Silicon Carbide Bipolar Integrated Circuits for High Temperature Applications

University dissertation from Stockholm : KTH Royal Institute of Technology

Abstract: Silicon carbide (SiC) is a semiconductor that provides significant advantages for high-power and high-temperature applications thanks to its wide bandgap, which is several times larger than silicon. The resulting high breakdown field, high thermal conductivity and high intrinsic temperature (well above 600 °C) allow high temperature operation of SiC devices and relaxed cooling requirements.

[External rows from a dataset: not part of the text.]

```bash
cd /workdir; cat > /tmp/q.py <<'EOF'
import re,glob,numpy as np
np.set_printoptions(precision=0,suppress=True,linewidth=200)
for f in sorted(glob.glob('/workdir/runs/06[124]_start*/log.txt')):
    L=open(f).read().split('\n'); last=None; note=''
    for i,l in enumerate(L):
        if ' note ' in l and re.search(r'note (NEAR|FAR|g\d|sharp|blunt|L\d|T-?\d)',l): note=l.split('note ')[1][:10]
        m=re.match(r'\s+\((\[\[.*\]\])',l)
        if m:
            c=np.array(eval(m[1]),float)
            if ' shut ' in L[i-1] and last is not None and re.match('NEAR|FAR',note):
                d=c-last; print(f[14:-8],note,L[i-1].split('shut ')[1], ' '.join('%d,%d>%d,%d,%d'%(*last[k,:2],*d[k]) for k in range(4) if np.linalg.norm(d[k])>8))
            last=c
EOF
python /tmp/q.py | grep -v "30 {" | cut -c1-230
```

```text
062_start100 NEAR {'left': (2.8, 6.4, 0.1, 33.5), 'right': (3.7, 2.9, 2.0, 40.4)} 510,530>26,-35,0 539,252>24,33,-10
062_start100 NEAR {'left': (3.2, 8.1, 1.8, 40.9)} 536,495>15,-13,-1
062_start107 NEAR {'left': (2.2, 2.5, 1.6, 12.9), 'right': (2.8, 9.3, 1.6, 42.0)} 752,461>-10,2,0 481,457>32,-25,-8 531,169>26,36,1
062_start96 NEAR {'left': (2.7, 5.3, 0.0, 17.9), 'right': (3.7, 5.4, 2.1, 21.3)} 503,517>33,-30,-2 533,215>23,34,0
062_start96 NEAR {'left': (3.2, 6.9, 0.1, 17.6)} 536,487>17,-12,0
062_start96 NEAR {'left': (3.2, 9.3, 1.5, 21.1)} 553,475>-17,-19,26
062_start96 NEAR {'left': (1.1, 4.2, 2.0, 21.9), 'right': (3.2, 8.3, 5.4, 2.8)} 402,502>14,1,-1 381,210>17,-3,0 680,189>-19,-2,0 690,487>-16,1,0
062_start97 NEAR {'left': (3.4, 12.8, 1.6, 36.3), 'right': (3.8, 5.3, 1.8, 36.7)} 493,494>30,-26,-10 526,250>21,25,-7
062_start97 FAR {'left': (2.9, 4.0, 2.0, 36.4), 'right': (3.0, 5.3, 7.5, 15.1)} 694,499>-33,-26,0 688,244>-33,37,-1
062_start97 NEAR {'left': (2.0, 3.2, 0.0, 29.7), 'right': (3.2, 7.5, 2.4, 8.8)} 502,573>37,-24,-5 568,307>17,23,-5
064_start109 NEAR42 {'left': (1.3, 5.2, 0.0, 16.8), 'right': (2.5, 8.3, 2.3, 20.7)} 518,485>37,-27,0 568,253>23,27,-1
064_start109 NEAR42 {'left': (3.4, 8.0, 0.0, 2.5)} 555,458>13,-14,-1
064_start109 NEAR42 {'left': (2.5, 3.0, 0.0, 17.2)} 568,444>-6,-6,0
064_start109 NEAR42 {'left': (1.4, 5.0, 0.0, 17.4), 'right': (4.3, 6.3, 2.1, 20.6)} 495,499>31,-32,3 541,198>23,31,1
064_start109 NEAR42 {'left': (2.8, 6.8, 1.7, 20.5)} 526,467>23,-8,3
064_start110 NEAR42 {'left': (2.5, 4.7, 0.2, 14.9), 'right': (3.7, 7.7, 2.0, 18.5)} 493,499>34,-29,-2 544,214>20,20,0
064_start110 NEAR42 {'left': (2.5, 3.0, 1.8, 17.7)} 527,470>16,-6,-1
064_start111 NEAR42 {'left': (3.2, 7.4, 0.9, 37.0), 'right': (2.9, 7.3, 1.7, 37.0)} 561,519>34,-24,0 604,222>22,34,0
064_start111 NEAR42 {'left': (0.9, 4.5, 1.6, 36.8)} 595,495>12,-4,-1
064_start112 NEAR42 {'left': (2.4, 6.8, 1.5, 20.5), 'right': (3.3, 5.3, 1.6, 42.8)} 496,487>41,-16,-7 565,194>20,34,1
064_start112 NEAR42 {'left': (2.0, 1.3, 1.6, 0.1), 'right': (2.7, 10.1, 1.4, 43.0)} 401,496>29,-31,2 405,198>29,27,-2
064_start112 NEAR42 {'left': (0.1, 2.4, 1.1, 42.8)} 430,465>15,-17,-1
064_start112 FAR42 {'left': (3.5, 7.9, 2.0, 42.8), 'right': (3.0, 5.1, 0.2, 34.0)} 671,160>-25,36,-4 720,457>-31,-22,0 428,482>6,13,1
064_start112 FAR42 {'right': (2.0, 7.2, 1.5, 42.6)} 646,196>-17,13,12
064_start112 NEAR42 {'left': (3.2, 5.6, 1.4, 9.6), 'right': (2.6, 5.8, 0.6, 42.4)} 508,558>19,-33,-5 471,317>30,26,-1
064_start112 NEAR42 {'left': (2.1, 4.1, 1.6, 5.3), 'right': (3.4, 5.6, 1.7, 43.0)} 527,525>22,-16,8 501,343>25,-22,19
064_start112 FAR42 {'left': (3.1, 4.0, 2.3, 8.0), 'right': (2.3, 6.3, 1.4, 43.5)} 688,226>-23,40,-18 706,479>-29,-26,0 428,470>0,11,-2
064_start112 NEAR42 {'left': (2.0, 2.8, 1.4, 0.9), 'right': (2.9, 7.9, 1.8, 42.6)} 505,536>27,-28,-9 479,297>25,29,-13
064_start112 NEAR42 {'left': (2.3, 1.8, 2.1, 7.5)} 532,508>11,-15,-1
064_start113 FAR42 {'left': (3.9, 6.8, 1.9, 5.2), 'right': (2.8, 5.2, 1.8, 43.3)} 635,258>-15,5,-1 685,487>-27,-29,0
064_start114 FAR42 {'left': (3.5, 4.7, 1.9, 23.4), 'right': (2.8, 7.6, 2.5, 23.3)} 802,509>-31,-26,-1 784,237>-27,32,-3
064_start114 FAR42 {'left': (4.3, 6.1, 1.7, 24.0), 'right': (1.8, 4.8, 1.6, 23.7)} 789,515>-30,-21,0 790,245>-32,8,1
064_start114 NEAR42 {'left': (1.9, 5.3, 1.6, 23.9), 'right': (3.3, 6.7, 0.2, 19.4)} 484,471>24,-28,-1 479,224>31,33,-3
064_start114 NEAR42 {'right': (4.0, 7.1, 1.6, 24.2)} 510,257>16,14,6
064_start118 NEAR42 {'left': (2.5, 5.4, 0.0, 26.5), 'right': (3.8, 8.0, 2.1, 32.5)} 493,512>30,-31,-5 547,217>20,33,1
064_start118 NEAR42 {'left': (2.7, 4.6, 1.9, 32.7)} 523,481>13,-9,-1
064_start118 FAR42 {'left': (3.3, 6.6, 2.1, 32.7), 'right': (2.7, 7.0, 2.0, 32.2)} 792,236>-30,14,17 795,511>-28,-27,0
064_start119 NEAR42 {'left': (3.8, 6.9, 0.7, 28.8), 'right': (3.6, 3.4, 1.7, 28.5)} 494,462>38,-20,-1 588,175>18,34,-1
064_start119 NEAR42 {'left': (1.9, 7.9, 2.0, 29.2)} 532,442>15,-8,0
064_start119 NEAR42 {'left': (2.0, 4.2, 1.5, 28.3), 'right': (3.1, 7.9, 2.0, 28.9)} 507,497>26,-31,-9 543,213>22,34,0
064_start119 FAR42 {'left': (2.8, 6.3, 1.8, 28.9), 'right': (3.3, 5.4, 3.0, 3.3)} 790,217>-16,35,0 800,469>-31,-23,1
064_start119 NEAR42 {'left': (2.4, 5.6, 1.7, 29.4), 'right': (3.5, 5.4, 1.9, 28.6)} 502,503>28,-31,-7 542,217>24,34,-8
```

In particular, SiC bipolar junction transistors (BJTs) are suitable for high temperature integrated circuits (ICs), due to the absence of a gate oxide.This work focuses on design, fabrication and characterization of the first 4H-SiC integrated circuits realized at KTH. It deals with basic bipolar ICs suitable for high temperature and low voltage applications. Operation up to 300 °C of low-voltage 4H-SiC NPN bipolar transistors and digital integrated circuits based on emitter coupled logic (ECL) has been demonstrated. In the temperature range 27 - 300 °C stable noise margins of about 1 V have been achieved for a 2-input OR-NOR gate operated on -15 V supply voltage, and an oscillation frequency of about 2 MHz has been observed for a 3-stage ring oscillator.The possibility of realizing PNP transistors and passive devices in the same process technology has also been investigated.